Bagaimana Kalau Anak Balita Pilek? Jangan Panik Ya!


Saat musim pancaroba gini, banyak banget yang pada mudah kena penyakit. Tidak hanya orang dewasa, anak - anak pun juga. Cuaca yang sehari panas sehari hujan rasanya memang tidak enak di badan. 
Kadang badan rasanya meriang. Lalu sehari kemudian mampir dah tu, batuk pilek.

Kasian kalau yang terserang adalah si kecil. Tapi kalau sudah terlanjur ya mau bagaimana lagi.
Pilek terasa sangat sakit saat masa inkubasi virus ke dalam tubuh. Masa ini berlangsung antara 1 – 2 hari.
Rasanya di hidung terasa sakit, kadang sampai pusing. Selain itu, ingus berwarna bening, encer dan keluar terus.
Kalau ingus sudah berwarna hijau dan kental, itu berarti sudah mau sembuh.

Pilek pada bayi

Anak saya yang baru 3 bulan kena pilek sekitar 2 hari yang lalu.
Jelas, anak akan sangat rewel karena rasanya pasti sakit. Lha kita aja merasanya sakit, apalagi anak – anak ya kan.
Apalagi anak kecil belum bisa buang ingusnya sendiri. Ya bisanya cuma nagis.
Kitanya jadi bingung nggak tahu mesti ngapain.
Lalu, kita harus apa?
Kalau si anak kesayangan kita terkena pilek, sebaiknya kita seperti ini saja.

Tenang

Tidak perlu panik kalau anak rewel dan nangis. Mereka nangis karena ada sesuatu yang dirasa. Entah itu hidungnya sakit atau susah nafas.
Gendong bayi supaya mendapatkan pelukan yang nyaman. Kalau kitanya panik, nanti jadi tegang. Kalau tegang, gendongan kita tidak nyaman.

Mengobat flu pada bayi

Bayi tidak perlu obat macem – macem saat terserang flu. Mereka berbeda dengan kita yang sudah dewasa.
Obat yang paling baik adalah ASI. Makanya, saat anak kita flu makanan ibu harus yang bergizi ya.
Ini supaya ASI nya juga berkualitas. Asi yang berkualitas akan membantu sistem imun bayi, untuk melawan flunya.
Kalau ada, kitanya minum madu juga. Kalau tidak ada bisa minum susu murni.
Susu yang gambarnya naga itu lho, menurut saya cukup bagus.

Meringankan gejala flu pada bayi

Setelah kitanya tenang, kita bisa membantu meringankan gejala flu yang dialami oleh bayi.
Caranya bagaimana?
Telungkupkan bayi di pangkuan. Cara ini sangat membantu sekali saat flu dalam masa inkubasi.
Karena ingus masih sangat cair, posisi telungkup bisa membantu mengeluarkan ingus dengan sendirinya.
Tapi tidak semua ingus bisa keluar ya. Supaya benar – benar bisa membuat nafas lega untuk sementara, ingus bisa dibantu dengan disedot.
Kalau saya menyedotnya pakai mulut saja.
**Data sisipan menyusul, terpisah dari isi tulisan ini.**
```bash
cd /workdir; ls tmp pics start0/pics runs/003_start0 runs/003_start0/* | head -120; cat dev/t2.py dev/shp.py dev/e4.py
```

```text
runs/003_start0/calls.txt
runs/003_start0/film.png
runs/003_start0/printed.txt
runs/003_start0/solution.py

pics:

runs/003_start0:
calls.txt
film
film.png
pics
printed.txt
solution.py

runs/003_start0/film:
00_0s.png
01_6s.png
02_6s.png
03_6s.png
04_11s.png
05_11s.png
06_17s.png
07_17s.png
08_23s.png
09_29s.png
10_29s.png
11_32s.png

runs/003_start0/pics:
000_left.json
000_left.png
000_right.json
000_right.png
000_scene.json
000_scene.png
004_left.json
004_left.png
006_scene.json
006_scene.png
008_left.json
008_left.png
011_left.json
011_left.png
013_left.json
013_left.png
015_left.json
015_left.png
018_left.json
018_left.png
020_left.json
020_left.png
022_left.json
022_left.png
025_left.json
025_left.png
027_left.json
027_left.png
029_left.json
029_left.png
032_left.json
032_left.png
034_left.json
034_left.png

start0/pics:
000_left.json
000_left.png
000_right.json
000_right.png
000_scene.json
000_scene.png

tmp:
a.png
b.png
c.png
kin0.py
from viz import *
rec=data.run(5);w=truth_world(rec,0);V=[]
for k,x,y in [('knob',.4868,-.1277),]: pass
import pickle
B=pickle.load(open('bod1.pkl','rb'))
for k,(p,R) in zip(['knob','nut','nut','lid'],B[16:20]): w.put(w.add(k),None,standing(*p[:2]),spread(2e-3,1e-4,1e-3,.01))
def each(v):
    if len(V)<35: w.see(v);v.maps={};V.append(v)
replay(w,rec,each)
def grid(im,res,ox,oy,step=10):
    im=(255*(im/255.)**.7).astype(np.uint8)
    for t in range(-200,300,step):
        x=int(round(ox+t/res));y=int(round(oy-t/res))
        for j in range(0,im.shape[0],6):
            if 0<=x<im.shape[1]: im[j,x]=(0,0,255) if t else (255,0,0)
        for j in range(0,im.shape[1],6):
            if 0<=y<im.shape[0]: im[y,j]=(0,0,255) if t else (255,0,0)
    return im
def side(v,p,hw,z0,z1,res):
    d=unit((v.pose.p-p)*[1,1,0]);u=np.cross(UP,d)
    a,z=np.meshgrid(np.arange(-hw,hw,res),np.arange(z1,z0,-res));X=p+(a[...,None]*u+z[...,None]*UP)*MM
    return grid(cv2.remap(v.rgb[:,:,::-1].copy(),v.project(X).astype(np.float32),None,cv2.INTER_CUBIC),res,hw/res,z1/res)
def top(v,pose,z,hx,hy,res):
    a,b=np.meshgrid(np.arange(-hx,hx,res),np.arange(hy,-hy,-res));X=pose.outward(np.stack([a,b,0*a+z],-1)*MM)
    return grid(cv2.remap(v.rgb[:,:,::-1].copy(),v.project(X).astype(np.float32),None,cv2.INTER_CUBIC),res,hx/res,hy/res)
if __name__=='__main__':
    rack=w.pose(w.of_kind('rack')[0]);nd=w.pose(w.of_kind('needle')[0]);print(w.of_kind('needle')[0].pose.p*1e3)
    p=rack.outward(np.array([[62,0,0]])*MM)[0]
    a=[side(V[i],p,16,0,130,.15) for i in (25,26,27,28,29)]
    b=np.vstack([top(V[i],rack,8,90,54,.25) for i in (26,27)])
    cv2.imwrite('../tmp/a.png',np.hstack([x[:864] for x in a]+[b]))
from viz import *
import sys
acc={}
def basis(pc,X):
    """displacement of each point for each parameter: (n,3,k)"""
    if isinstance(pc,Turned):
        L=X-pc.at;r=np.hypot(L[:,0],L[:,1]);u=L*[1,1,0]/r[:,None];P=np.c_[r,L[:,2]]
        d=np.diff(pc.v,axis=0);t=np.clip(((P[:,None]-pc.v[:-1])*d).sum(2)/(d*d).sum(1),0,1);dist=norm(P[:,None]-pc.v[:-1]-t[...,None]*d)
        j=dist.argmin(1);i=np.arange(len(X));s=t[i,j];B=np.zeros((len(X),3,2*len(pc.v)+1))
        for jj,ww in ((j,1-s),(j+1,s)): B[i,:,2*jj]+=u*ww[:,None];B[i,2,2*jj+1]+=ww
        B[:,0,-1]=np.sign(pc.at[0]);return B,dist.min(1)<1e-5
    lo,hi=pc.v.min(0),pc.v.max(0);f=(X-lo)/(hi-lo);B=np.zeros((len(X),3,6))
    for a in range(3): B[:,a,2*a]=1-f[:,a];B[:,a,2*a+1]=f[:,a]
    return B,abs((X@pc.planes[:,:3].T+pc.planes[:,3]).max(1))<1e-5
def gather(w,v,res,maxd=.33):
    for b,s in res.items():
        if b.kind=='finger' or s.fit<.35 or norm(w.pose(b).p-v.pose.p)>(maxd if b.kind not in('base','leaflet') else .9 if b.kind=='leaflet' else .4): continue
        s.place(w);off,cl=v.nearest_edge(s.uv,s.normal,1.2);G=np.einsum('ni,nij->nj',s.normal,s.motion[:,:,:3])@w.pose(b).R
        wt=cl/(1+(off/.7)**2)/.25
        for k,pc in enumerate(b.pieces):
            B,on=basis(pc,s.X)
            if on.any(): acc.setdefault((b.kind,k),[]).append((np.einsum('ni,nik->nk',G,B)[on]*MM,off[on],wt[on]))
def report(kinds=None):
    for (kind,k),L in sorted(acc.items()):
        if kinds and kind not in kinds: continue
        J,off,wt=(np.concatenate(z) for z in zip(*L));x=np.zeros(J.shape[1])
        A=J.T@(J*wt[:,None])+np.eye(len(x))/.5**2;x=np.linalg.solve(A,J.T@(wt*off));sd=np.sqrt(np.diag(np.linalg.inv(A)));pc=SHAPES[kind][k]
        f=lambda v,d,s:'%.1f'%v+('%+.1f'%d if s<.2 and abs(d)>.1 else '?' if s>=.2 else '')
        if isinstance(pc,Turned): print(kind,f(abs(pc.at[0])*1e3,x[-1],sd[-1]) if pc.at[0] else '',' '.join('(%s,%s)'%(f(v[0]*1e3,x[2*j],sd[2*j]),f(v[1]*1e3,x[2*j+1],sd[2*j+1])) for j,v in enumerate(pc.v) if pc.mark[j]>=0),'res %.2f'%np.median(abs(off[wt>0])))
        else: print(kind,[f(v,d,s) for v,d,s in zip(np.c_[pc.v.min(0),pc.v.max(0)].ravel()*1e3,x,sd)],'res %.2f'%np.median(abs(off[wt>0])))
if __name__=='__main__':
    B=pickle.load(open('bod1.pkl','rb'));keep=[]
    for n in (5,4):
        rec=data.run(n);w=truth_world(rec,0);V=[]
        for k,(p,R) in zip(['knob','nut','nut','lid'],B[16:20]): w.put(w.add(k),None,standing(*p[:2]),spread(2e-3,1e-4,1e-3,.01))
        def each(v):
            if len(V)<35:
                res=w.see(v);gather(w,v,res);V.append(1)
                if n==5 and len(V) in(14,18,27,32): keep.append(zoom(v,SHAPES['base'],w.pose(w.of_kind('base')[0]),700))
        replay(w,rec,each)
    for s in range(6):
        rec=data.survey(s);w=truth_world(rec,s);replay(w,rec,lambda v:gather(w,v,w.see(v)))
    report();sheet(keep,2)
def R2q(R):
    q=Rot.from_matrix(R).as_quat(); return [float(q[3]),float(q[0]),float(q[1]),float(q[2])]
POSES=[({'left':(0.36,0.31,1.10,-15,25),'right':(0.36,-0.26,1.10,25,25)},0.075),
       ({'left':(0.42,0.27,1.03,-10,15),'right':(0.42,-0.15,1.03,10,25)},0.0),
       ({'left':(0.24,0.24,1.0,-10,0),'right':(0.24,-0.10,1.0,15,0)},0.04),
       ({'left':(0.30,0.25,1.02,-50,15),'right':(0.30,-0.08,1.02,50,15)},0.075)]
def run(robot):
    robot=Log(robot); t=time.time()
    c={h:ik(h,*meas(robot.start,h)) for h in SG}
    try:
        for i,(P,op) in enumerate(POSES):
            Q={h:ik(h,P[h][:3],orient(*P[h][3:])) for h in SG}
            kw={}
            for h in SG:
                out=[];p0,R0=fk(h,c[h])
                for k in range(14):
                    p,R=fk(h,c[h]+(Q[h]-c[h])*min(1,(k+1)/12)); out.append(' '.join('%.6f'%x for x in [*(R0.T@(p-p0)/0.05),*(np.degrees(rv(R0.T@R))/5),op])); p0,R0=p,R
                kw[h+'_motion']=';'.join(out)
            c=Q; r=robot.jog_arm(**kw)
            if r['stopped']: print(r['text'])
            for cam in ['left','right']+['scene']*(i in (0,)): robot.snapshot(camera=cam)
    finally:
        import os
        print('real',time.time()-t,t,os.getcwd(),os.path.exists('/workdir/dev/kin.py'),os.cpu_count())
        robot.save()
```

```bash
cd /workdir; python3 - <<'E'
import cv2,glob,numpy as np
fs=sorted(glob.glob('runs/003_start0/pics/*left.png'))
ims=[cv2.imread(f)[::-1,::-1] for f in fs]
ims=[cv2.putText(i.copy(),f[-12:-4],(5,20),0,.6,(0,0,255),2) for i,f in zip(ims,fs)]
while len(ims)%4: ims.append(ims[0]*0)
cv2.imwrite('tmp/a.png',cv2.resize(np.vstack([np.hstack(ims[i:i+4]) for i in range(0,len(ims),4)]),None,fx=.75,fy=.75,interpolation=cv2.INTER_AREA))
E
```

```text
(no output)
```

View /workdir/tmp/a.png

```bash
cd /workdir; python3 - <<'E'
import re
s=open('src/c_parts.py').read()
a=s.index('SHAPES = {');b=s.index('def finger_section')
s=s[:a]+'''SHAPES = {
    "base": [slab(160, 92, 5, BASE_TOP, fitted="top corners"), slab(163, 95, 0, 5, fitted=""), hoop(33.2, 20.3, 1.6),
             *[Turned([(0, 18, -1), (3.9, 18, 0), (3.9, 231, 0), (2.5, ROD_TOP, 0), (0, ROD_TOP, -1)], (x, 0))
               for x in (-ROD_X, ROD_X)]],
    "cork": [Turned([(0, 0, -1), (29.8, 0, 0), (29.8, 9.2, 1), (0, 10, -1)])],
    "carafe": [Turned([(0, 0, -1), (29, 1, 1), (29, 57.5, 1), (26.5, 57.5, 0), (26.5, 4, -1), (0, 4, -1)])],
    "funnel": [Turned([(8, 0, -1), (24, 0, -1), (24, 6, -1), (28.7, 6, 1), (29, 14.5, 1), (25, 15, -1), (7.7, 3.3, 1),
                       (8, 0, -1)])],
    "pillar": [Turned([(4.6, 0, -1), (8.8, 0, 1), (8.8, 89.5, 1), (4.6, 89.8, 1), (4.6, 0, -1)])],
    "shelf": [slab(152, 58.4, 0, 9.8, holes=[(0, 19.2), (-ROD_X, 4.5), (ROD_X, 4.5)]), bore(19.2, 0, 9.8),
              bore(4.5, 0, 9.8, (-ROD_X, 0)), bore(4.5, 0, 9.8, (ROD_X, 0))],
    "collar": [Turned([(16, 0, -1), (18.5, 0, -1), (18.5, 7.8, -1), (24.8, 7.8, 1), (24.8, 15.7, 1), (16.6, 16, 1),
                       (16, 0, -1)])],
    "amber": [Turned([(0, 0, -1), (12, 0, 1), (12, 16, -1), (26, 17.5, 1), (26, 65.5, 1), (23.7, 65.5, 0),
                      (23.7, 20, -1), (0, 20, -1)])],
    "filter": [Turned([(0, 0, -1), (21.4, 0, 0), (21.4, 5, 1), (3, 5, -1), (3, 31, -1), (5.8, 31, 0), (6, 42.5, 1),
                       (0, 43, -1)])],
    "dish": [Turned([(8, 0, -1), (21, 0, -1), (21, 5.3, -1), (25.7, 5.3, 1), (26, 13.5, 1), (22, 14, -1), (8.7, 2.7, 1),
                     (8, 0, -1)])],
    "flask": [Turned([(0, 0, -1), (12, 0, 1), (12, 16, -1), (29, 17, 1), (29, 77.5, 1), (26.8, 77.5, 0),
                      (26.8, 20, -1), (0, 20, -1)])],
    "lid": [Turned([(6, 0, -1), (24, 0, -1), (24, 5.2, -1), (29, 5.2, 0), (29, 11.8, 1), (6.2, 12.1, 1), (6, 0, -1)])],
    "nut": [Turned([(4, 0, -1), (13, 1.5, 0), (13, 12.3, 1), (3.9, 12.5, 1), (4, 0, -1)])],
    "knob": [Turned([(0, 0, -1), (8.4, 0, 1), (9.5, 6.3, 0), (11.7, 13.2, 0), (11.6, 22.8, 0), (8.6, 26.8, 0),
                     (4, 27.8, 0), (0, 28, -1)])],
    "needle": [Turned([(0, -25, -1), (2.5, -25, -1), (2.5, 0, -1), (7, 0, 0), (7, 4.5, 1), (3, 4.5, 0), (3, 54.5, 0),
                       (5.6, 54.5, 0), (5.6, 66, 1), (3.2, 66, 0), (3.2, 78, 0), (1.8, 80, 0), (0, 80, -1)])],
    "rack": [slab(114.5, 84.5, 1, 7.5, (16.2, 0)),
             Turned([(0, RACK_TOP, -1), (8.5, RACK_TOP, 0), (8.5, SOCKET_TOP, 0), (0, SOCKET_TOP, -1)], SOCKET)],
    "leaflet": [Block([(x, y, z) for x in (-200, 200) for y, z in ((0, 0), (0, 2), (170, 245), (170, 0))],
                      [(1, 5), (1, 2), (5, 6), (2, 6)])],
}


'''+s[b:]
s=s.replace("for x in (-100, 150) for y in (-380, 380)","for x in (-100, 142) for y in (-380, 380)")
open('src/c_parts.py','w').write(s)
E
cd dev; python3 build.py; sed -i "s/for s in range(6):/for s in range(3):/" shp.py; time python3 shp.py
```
Kalau pakai penyedot, hasilnya kurang sip, malah nozzle nya membuat si bayi tidak nyaman. Saya sudah mencobanya.
Kalau masa inkubasinya sudah selesai, telungkup bukan lagi cara yang efektif.
Hal ini karena ingus sudah agak kental. Tandanya nafas bayi terdengar sengrak senggruk.
Pada tahap ini saya pakai bantuan beberapa produk yang banyak dijual di apotik.

Apa saja itu?

Balsam bayi

Balsem ini bisa membantu melegakan nafas bayi yang sengrak senggruk. Balsem ini dioleskan pada dada dan punggung bayi.
Hasilnya memang cukup lumayan, saya pakaikan pada anak saya, dia terlihat cukup nyaman dan bisa tidur.
Tapi balsem ini tidak bisa dioleskan secara terus menerus karena anjurannya pemakaian hanya 2 – 4 kali sehari.
Padahal, hidung bampet kan munculnya sering. Lha terus.?

Inhalant bayi

Kasihan kalau bayi tidurnya tidak nyaman karena nafasnya tidak bisa lancar. Karena tidur juga membantu dalam penyembuhan flu bayi.
Alternatif lain yang bisa digunakan adalah inhalant. Bentuknya cair dan dalam kemasan botol.
Cara menggunakannya diteteskan pada sapu tangan lalu diletakkan di samping kepala bayi.
Teteskan beberapa tetes saja.
Dengan beberapa cara di atas, Alhamdulillah dalam 2 hari pilek anak saya sudah mulai sembuh.
Tinggal ada batuk – batuknya sedikit.
Semoga ini bisa membantu ya, terima kasih.